Developing better science and theology narratives about the Covid-19 pandemic
Part Two of our series “Making sense of coronavirus with reason and faith.”
How we make sense of the world and our experiences is fundamental to human life at any stage, and especially so when those experiences are challenging. The Covid-19 pandemic has challenged many of our patterns of life and our assumptions about what is important and valuable. There is much debate about re-thinking and re-imagining our world as we move through this time. Part of this re-thinking needs to include reflection on, and analysis of, the explanatory narratives which we frequently employ. Often these narratives can be implicit and have great power to shape both our thinking and our action. As Lucas Mix pointed out in last week’s blog, these narratives can be both scientific and theological. A central question for our project is what narratives are being used to make sense of the Covid-19 pandemic, and in particular how the theological and scientific elements are related. In short, how are we to produce good narratives which speak into the wider world and which are both scientifically and theologically well-informed?
One fruitful way of approaching this is to identify some of the main themes which have emerged and are emerging in the midst of the pandemic, and to reflect on their theological and scientific content and implications. We have identified at least five such themes.
Following the science — the importance of truth-seeking. Very early on in the pandemic experts were suddenly back in the limelight. We needed reliable evidence-based information in knowing how to deal with the pandemic. Scientists were central in this. In recent years postmodern philosophy has provided important critiques of the concept of truth, but in some ways has led to devaluing of the notion of truth. Science is mostly seen as a truth-seeking activity. It tells us something about how things really are in the world. It is based on empiricism and reason. This is a welcome reinstatement of the central importance of science, including its role in truth-seeking, but there are some dangers. Notably, the idea that science is the only source of proper knowledge, which can answer all our human questions. Media articles with titles such as, “Can science beat the virus?” and “The science of well-being” suggest that science might be seen as the primary route to solving all our problems. Other forms of discourse, including theology, are needed if we are to have a good understanding of the pandemic and its implications. Theology is often dismissed as private, unjustifiable and unverifiable opinion. However, there are good arguments to say that it, too, is a truth-seeking activity and the crucial area for reflection is how scientific and theological approaches engage with one another. Our project has this at its heart.
A new respect for viruses and birdsong. The pandemic has led to a new appreciation of nature and the place of humanity in the environment. Suddenly we can hear the birdsong and there is less pollution than normal. There is more humility and less hubris in our approach. Distorted views of the power of science might lead us to think that we can find a technical fix for the problems of both the pandemic and the climate crisis. Distorted Christian understandings of our relationship to the environment can degenerate into an overpowering dominance of humans at the expense of other lifeforms. Another key area for examination is the development of good scientific and theological narratives about the place of humanity in the environment as a whole.

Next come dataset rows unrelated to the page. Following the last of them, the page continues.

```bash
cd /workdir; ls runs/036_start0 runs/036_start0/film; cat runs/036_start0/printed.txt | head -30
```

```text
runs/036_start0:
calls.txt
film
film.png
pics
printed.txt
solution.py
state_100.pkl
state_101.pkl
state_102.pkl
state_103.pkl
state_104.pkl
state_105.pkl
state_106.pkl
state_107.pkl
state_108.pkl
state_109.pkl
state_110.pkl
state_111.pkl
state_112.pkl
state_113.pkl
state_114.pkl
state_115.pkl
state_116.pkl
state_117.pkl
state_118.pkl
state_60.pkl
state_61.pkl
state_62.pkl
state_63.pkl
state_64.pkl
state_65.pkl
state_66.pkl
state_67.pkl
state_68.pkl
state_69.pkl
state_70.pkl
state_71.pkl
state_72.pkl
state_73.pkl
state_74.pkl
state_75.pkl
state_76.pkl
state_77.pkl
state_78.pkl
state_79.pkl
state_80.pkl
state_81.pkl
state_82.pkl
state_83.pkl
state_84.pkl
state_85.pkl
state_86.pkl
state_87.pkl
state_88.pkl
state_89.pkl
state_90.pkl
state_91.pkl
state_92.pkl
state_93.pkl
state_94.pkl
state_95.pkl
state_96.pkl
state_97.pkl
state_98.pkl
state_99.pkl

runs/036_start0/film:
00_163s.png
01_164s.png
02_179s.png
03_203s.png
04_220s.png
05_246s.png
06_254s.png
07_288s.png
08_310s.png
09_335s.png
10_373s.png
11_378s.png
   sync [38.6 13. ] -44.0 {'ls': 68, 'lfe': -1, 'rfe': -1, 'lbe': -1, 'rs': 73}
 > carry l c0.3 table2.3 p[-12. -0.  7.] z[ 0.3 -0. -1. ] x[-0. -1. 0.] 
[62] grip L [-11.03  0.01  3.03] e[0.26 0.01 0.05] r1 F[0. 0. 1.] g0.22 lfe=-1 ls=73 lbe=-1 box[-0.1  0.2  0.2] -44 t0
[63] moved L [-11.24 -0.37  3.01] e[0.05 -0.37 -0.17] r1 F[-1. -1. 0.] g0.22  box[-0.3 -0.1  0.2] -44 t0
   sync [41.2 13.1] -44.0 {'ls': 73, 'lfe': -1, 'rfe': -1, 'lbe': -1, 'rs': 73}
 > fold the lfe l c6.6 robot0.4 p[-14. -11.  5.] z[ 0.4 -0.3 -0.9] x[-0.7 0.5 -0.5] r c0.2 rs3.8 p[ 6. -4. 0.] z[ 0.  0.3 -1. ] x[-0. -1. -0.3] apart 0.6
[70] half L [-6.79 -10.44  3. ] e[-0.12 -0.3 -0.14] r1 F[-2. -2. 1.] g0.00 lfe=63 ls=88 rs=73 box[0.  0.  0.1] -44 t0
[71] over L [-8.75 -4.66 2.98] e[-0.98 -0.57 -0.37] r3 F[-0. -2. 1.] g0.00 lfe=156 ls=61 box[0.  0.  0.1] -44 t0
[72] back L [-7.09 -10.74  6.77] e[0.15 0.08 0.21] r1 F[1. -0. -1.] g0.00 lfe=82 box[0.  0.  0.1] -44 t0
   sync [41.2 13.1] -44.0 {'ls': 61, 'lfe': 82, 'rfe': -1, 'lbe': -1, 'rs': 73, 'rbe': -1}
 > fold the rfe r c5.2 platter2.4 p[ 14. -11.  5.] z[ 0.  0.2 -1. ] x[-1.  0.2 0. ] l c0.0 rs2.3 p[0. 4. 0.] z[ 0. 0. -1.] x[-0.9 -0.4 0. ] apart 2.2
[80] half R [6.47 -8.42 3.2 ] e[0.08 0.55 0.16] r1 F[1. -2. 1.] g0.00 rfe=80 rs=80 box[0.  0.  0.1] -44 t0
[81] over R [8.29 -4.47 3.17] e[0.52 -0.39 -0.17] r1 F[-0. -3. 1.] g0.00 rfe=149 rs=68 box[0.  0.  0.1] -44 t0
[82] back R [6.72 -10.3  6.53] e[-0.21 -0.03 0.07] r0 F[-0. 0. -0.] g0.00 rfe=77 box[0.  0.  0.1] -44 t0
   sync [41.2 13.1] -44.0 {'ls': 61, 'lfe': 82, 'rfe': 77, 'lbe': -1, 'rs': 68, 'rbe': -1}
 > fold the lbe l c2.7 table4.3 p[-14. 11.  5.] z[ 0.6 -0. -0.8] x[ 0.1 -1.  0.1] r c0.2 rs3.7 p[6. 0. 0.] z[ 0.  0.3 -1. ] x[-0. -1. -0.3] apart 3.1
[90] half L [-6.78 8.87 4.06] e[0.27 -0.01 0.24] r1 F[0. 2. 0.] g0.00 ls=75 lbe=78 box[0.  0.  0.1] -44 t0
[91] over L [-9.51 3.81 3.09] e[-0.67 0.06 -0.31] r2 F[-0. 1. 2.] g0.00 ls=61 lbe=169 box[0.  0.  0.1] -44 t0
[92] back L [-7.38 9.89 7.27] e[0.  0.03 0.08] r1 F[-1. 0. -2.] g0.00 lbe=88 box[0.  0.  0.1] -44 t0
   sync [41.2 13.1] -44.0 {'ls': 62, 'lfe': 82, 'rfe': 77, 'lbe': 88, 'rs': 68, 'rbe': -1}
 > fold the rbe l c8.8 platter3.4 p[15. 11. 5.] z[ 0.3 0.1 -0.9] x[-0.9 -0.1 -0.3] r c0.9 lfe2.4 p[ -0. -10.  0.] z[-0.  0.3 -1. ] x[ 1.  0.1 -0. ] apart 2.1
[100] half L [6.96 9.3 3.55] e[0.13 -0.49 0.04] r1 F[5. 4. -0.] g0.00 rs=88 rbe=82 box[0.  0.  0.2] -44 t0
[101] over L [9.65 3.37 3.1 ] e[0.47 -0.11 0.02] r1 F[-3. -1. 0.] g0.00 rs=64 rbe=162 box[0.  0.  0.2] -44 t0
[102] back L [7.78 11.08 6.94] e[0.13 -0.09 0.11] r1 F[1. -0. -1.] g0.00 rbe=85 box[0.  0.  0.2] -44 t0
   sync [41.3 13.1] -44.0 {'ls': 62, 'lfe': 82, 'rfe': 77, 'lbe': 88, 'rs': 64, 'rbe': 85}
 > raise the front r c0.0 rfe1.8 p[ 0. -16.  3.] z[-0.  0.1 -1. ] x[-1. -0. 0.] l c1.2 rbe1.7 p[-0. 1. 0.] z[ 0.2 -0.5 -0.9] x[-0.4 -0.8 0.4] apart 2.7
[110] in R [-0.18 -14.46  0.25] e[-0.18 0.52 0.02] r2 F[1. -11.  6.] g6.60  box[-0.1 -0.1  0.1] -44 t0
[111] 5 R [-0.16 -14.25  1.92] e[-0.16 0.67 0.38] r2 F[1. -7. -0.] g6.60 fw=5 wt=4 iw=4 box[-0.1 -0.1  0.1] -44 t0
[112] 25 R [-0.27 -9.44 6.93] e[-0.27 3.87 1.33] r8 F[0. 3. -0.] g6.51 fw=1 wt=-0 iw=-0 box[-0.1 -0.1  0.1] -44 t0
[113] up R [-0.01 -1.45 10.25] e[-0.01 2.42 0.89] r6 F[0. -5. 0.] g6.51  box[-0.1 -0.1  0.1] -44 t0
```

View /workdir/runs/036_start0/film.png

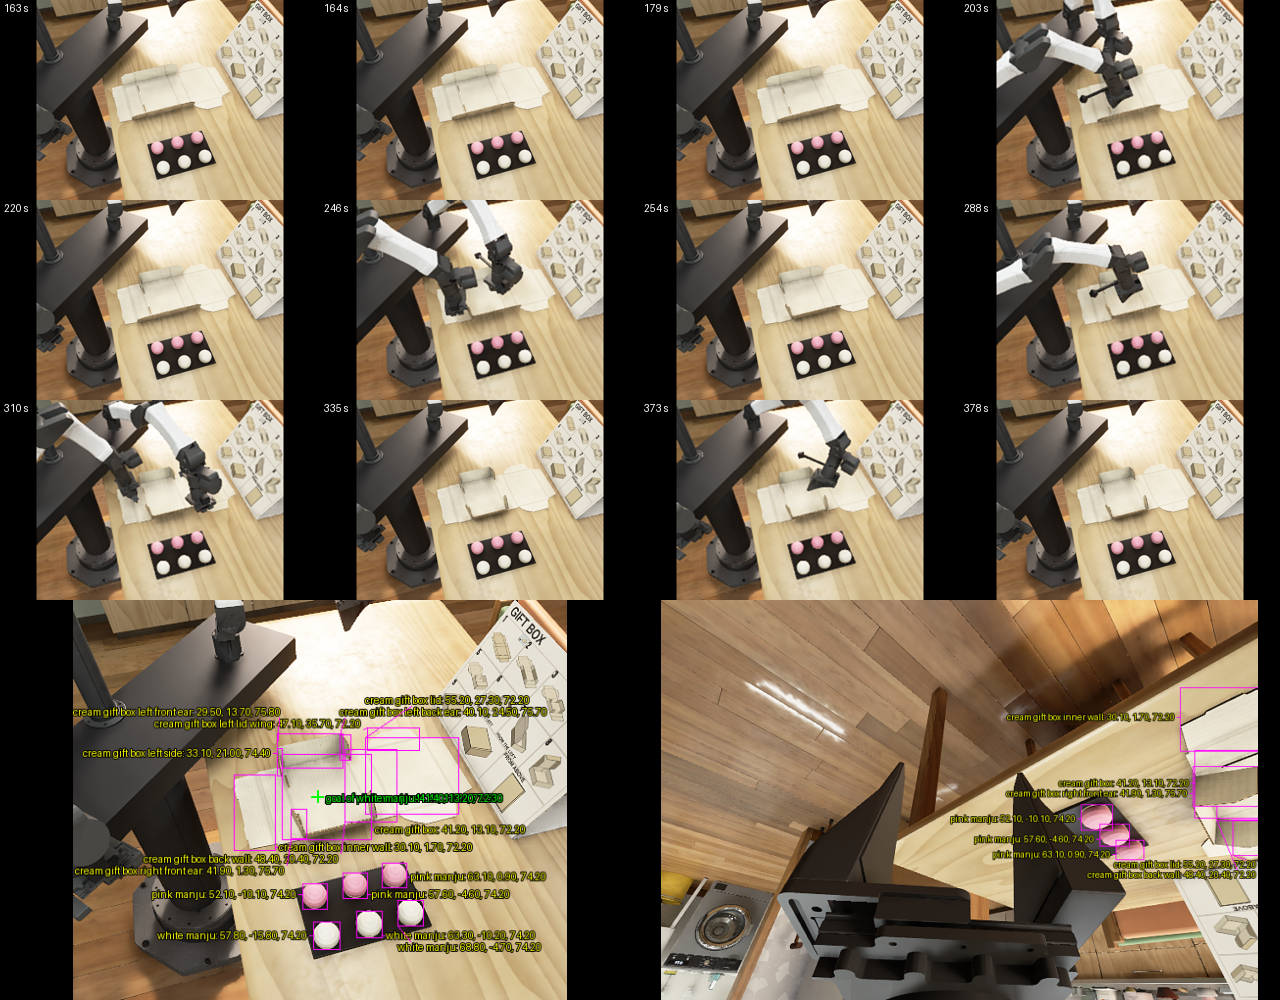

The human condition — mortality, sin, and spiritual yearning. We have become much more aware of the vulnerability of human life and our mortality. We have had to engage afresh with death, suffering, grief, loss and lament. In addition, there have been many examples of both the best and the worst of human nature. Alongside panic buying and protectionist policies we have seen community spirit and people pulling together. All of this raises profound questions about both the theological and scientific understandings of human nature and in particular our mortality and our capacity for good and evil.
Justice and equality. The pandemic has affected the poor, and Black, Asian and minority ethnic people disproportionately. This has shone a very bright light on the deep-rooted structural injustices which have existed for many years across the world. The terrible death of George Floyd is making many people and communities reassess their approach to racial justice. This will involve both scientific and theological understandings of our humanity, remembering that both science (via eugenics) and theology (via distorted readings of the Bible) have often been used to justify discrimination. Again, we need to develop good scientific and theological narratives to shape this vital conversation and action relating to justice and equality.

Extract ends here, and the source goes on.